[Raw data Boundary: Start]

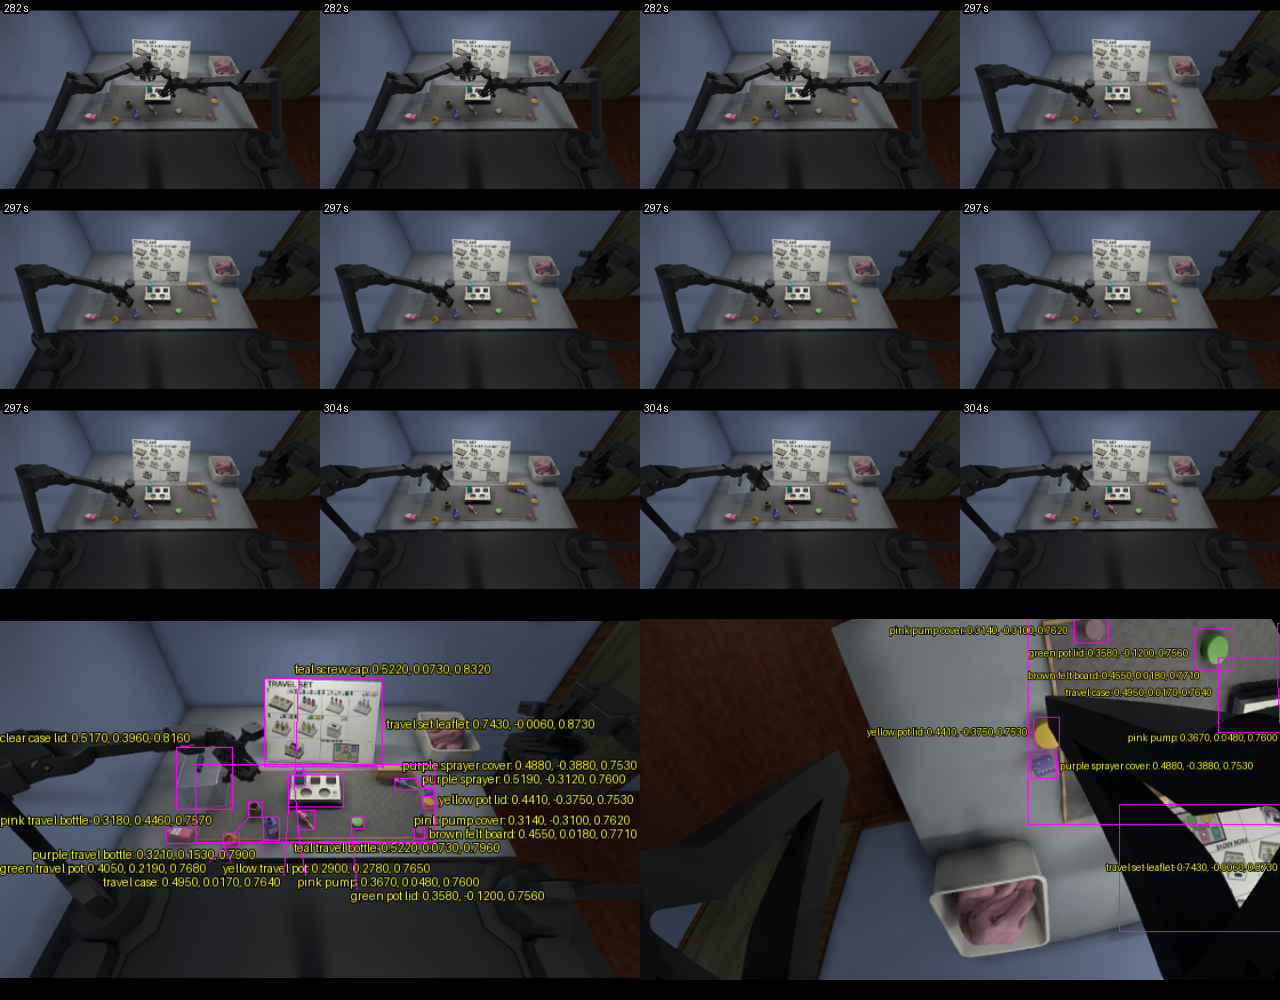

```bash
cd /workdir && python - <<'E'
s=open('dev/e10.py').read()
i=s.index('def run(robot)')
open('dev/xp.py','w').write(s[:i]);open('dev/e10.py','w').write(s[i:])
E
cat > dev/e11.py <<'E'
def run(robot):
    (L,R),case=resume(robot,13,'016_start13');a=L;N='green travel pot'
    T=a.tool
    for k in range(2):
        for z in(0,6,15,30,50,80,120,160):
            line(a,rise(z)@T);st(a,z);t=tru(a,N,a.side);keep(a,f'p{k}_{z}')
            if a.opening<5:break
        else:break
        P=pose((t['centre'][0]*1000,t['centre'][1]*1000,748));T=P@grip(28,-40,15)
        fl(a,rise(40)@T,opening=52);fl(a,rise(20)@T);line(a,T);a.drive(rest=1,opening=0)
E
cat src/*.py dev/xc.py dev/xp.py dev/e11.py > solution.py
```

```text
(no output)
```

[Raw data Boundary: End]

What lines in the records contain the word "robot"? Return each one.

i=s.index('def run(robot)')
def run(robot):
    (L,R),case=resume(robot,13,'016_start13');a=L;N='green travel pot'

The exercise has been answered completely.